Don’t get me wrong: between the behaviour in 5.1 and the behaviour in 5.99, I think 5.99 is better … but not ideal/perfect (problems, e.g. DRC violations, happening silently are certainly not a positive thing!)
I guess the “limited checking” you are referring to (your comment suggests that you are going to implement it, just that it has not yet been implemented) refers to only checking the items that changed against every other item? (instead of checking every item against every other item?)
Shoot! I forgot about the most important detail that I wanted to comment:
In response to the fact that no other EDA tool has this feature, I ask: do you guys want KiCAD to be a clone and just follow what others do, or do you want KiCAD to be an awesome upon awesome tool, which includes the possibility to better some of those tools by providing features that no-one else has?
Don’t get me wrong: KiCAD is already an awesome tool !!!
Could you please post a copy-n-pasted version info for 5.99 that exhibits that behaviour? I just opened the issue, but the bot closed it because it is missing the complte version info (and I have never used 5.99, so I can’t really generate it myself)
Could it be you have some left over frustrations from this job you need to vent?
I’m trying to imagine, what it would be to click on each track segment separately, then open a menu and set it’s track width to the net class value. That would build up some fatigue and frustrations over a few days in a complicated design.
The differences between U and I are only noticeable on complicated tracks that go to multiple IC’s and/or T-junctions.
I think it would be good for your KiCad knowledge to every now and then use some quality time to browse through KiCad’s menu’s and try out some functions you have never used before.
Look trough the shortcut keys list in KiCad / Preferences / Preferences / Hotkeys. Make some notes of shortcut keys that are useful to you.
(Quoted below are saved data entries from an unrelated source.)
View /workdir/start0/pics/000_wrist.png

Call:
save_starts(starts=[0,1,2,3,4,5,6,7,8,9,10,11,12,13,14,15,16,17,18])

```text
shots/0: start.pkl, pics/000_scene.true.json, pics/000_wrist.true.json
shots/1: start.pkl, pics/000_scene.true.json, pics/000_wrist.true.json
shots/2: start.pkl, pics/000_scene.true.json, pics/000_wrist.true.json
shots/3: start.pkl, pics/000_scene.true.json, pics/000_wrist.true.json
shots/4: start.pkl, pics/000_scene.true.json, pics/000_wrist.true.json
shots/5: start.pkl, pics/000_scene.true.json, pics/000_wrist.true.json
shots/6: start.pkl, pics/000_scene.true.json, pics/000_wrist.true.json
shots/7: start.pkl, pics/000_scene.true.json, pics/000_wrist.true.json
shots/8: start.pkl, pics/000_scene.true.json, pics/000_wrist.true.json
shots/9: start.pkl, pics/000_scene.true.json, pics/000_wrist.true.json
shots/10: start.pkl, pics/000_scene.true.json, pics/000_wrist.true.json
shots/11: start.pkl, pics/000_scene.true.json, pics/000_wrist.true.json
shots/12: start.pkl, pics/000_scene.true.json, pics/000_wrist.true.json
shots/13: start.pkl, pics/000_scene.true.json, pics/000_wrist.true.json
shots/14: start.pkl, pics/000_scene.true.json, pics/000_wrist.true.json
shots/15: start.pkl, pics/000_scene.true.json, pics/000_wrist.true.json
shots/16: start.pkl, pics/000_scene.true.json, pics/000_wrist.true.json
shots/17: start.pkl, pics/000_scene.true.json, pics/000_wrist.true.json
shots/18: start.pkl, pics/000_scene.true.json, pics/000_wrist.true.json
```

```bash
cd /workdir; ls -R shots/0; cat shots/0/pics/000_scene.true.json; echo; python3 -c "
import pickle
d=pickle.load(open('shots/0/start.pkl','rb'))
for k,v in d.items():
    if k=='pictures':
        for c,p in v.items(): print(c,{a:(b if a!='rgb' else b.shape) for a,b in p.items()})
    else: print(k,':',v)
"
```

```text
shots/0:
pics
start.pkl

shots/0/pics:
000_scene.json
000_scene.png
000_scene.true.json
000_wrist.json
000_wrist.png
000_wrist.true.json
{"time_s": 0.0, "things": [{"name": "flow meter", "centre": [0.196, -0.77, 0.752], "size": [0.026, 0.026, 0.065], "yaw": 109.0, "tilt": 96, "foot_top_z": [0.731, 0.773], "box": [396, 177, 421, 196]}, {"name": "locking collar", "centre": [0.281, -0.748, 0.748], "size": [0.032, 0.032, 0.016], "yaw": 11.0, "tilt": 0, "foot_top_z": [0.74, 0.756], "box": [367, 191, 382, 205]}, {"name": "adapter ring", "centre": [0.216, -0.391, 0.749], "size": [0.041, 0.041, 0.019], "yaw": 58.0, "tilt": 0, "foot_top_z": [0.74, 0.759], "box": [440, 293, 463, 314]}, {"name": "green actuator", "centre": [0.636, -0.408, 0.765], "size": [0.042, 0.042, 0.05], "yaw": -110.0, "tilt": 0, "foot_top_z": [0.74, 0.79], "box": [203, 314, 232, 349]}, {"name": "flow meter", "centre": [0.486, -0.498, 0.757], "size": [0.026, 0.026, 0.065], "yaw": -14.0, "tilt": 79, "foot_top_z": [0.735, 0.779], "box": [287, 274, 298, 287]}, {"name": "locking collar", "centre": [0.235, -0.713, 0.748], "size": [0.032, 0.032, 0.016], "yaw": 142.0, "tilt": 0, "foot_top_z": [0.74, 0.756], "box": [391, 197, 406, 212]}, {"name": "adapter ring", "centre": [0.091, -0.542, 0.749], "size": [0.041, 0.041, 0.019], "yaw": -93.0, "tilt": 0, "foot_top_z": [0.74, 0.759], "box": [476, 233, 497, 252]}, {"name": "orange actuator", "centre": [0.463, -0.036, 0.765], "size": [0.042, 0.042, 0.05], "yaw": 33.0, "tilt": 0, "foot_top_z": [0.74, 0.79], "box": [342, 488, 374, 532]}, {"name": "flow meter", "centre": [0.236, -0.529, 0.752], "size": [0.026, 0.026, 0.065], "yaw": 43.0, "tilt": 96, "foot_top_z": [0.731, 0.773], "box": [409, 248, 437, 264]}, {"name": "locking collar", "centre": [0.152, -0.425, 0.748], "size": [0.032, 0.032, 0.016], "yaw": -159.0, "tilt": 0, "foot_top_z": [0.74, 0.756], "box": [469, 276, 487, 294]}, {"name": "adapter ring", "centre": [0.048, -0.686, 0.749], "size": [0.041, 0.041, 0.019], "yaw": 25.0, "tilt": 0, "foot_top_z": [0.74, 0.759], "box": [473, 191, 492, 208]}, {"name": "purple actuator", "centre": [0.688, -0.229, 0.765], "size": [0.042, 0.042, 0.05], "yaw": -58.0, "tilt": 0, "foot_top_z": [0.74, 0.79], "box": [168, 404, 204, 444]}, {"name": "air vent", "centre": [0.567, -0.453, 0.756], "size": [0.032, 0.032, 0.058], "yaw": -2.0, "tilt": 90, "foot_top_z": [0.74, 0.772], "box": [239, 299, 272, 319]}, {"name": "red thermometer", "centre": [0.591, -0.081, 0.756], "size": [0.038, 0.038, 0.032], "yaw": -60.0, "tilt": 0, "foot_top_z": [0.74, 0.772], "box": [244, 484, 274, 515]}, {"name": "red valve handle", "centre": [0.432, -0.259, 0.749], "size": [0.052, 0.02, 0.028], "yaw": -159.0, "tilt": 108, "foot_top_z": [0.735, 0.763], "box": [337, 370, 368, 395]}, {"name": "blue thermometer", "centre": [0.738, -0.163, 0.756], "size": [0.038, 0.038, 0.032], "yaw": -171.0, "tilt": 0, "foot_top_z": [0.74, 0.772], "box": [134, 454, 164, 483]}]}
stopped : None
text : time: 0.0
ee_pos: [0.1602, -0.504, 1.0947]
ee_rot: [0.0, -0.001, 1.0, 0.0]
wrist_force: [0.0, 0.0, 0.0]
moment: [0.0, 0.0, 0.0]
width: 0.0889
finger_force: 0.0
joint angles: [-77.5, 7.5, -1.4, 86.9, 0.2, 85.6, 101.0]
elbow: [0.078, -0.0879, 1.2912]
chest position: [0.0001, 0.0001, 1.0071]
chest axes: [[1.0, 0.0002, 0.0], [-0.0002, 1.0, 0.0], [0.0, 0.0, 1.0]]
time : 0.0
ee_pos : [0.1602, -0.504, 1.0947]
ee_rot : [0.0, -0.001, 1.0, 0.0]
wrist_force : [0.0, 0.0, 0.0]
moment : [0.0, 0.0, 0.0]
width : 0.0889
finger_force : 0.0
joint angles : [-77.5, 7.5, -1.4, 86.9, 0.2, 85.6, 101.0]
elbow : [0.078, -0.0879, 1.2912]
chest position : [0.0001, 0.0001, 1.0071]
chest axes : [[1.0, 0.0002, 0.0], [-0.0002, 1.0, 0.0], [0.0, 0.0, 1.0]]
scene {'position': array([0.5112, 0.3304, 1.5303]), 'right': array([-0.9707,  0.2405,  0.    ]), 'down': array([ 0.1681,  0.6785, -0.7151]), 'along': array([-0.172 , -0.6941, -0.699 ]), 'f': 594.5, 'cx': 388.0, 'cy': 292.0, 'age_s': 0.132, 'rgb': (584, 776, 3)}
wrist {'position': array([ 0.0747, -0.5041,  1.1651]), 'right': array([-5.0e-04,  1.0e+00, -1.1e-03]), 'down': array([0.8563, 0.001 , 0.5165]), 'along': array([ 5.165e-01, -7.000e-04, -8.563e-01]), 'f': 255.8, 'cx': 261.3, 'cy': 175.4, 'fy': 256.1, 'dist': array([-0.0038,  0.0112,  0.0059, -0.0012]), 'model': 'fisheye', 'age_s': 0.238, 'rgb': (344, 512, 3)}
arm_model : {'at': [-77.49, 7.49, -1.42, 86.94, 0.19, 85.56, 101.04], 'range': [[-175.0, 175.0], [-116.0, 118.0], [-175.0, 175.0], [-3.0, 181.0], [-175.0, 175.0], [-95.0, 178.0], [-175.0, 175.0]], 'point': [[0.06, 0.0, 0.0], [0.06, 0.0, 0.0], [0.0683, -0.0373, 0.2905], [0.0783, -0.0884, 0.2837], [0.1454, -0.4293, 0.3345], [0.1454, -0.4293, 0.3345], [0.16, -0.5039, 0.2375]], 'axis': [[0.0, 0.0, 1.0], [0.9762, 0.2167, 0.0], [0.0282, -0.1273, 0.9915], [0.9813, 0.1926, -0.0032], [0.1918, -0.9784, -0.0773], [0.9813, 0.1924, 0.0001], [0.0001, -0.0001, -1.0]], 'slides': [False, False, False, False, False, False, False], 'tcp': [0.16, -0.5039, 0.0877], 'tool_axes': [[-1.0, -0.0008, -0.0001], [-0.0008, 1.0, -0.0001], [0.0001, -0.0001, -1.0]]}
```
Or just print out the cheatsheet, with a one page selection of most used shortcut keys:
Another tip:
[Del] tries to guess what you want to delete, so with tracks it deletes up to the closest junction. However, when there is an active selection, it assumes you want to delete the selection. When you single click a track segment, it gets selected, and then [Del] only deletes that single segment.
To delete the left part of a long winding track, select a segment in the middle, [Del] it, then hover over the left part and [Del] again.
Pcbnew / Edit / Edit Track & Via Properties currently indeed refuses changes that would generate DRC errors, while if it just did it, you see nice big red arrows on the DRC errors to help you fix them. However, when you use the selection methods I described earlier, it just sets your selection to your new settings, even if it causes DRC errors, as you can see in my screenshots.
But there is still a big, important missing piece: I cannot select all tracks that belong to a given net class (or to a set of net classes) and only those tracks (can I?). That is what I believe would be the more common/useful action (and in any case, it would be the alternative to the issue of Edit Track & Via not changing the items that would cause DRC violations)
I felt like changing all track widths in single design and that is while designing LED pcb for MCPCB. In some of the leds there is only anode and cathode through which led can dissipate heat and is transferred through MCPCB onto heatsink. So in that case I have to increase width of all the tracks connecting anode and cathode of all the led’s in series. In led’s with third pad to transfer heat we require area of the pad to be increased as much as possible. Along with that they all should remain isolated from each other.